Emosi Siti

Membaca merupakan proses memahami apa yang dibaca melalui indra penglihatan, dicerna dengan pikiran dan jatuh pada perasaan. Lain halnya dengan sekadar membaca, simbol-simbol bahasa hanya melintas sejenak di pikiran, tanpa menyampuri ranah emosi sedemikian kuat. Begitu pula dengan membaca cerpen-cerpen karya Ahmad Wayang di buku berjudul “Siti” ini. Jika kita membacanya dengan seksama, segala perasaan ‘dipanggil’ untuk naik ke permukaan.
Perasaan atau emosi yang muncul memang dipengaruhi oleh perbagai aspek, diantaranya intensitas dan rasionalitas. Bagi orang yang sudah mengenal dan berkawan dengan Wayang mungkin akan merasakan emosi yang lebih kuat  -bahkan mungkin menghubungkannya dengan kepribadian si penulis- ketimbang dengan orang yang baru pertama kali membaca karya-karyanya. Tapi Wayang secara jelas berusaha memasuki ranah emosi pembaca dengan pemilihan kata, alur, karakteristik tokoh dan konflik internal maupun eksternal, sehingga membuat pembaca –yang memberikan intensitas cukup kuat- diaduk sisi emosionalnya.
Cerpen “Kenangan Zen” misalnya, konflik internal (psikologis) yang dialami tokoh Gah karena cintanya kepada Zen tidak bersambut, dideskripsikan sedemikian kacau dan dalam sehingga kita turut mafhum terhadap situasi patah hati yang bisa saja dialami setiap orang. Kemudian dengan santun, Wayang memberikan sedikit petuah kepada kita, ketika tokoh Gah bangkit dan melawan sakit hatinya dengan berlari ke perempuan lain –meskipun ini tidak membuatnya lupa pada Siti-. Setidaknya Wayang telah memberitahu kita bahwa tidak baik berlarut-larut dalam nestapa bahkan “Kenangan Zen” –melalui tokoh Naila- juga bisa memberikan penghiburan kepada orang-orang yang tengah patah hati, bahwa masih banyak perempuan lain yang tidak menutup kemungkinan akan membahagian si lelaki.
Rasa kesal sekaligus ngeri juga menghampiri ketika kita singgah di cerpen “Pistol”. Satib yang garang dan keji, menjadi pembunuh hanya karena Siti-nya yang gembrot diledek orang. Hal tersebut memang bukan hal yang absurd, sebab telah banyak dijumpai kasus-kasus pembunuhan berlatarkan cinta. Tetapi agaknya tokoh Satib dibuat terlalu berlebihan.
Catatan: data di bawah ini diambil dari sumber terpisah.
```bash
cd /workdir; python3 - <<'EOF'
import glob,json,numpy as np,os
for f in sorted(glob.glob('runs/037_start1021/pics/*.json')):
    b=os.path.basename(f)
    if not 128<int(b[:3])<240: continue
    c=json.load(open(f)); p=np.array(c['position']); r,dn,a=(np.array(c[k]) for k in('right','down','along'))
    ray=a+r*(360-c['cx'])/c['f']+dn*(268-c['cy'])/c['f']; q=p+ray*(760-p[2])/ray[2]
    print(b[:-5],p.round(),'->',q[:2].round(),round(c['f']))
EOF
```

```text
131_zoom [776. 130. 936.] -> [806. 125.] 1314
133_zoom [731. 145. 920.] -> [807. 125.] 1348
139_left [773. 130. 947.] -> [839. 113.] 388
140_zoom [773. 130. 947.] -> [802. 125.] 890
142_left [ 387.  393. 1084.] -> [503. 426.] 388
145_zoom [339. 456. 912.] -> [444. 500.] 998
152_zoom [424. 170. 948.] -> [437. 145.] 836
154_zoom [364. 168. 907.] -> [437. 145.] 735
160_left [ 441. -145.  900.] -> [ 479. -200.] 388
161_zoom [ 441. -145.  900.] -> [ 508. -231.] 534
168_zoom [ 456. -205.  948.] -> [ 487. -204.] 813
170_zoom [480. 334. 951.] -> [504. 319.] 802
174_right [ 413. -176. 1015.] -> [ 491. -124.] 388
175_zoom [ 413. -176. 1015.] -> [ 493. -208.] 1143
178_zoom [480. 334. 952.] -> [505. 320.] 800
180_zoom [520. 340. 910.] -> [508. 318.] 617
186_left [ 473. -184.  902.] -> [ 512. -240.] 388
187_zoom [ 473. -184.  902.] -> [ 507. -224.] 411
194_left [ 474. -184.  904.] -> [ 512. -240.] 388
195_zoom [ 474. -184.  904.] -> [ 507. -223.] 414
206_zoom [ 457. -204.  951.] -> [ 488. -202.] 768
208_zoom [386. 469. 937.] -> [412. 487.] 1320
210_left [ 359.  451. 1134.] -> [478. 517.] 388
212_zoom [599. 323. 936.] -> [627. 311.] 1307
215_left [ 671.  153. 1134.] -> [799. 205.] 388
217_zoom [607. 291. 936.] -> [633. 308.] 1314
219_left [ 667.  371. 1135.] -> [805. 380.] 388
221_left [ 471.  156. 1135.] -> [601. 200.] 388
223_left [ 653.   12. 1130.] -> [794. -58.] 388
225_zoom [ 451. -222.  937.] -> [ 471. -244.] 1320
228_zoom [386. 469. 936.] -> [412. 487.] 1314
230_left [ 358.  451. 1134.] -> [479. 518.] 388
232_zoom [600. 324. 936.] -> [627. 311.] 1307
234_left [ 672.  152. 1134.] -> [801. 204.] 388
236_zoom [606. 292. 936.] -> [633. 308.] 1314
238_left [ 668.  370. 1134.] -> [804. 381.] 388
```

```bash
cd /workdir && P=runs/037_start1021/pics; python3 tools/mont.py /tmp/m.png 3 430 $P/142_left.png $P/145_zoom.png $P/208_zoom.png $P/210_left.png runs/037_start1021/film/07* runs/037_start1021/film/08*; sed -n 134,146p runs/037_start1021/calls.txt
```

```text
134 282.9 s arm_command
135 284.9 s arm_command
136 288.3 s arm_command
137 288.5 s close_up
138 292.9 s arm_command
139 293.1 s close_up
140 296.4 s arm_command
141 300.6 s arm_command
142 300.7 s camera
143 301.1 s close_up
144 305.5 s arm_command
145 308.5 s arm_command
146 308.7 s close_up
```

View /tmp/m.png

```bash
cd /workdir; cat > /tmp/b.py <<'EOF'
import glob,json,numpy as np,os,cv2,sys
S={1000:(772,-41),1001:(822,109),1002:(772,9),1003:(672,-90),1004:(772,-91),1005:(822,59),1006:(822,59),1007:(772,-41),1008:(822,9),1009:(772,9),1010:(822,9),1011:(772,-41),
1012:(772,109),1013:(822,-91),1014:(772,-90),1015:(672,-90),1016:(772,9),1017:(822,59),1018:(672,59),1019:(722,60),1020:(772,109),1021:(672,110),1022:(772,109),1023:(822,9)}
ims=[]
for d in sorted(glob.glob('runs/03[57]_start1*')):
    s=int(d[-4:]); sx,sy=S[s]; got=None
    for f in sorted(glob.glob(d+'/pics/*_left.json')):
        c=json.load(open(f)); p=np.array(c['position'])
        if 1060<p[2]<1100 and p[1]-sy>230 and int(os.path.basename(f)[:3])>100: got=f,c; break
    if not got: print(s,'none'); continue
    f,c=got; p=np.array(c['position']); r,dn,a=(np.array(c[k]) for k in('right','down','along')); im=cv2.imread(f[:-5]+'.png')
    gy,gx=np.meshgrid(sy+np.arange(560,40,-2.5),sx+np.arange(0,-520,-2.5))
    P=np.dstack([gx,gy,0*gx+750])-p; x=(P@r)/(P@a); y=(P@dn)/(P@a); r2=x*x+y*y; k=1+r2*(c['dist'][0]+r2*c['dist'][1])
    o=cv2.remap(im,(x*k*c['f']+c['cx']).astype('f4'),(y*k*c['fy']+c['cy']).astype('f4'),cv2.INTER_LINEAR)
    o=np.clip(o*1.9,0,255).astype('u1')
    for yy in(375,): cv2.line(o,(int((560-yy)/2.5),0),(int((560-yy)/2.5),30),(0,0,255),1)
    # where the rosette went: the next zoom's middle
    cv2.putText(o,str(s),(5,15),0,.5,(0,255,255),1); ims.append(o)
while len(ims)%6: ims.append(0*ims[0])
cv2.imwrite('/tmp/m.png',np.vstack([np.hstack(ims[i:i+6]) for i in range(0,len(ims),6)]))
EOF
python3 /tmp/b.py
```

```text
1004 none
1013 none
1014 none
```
Ia membunuh orang terang-terangan, tetapi tidak ada satu pun kasus pembunuhannya yang diselisik. Dalam dunia nyata tentu agak mengherankan. Namun ini memang hanya fiktif belaka sehingga irasionalitas pun dihalalkan. Justru hilangnya rasionalistas ini lah yang lagi-lagi berhasil mengaduk emosi pembaca.
Semua cerpen dalam “Siti” –kecuali cerpen Pistol- berakhir menyakitkan. Semua masalah terselesaikan tetapi tidak menjadikan si tokoh bahagia. Cerpen “Mata” berakhir dengan perginya Siti bersama lelaki lain, dan usaha si tokoh aku merebut Siti dengan cara membunuhnya. Tak beda dengan “Mata”, cerpen “Surat” pun diakhiri dengan kepergian Siti karena Siti hanya menganggap Jon sebagai teman. Sedangkan cerpen “Cemburu” membuat Siti pergi dari hidup Gading karena Patimah –mantan kekasih Gading- juga masih menaruh harapan pada Gading.
Mengingat perkataan Darwin bahwa emosi sangat berguna untuk memotivasi diri melakukan sesuatu. Emosi yang dipinjamkan Wayang kepada kita lewat cerpen-cerpennya juga bisa jadi berguna dan memberikan motivasi bagi kita untuk tidak melakukan kekeliruan-kekeliruan yang sama dengan tokoh-tokoh dalam buku “Siti” ini. Dengan kata lain, bukan hanya emosi kita saja yang tersentuh, tetapi ada pelajaran yang bisa kita ambil dari sisipan-sisipan kisah cinta di buku ini.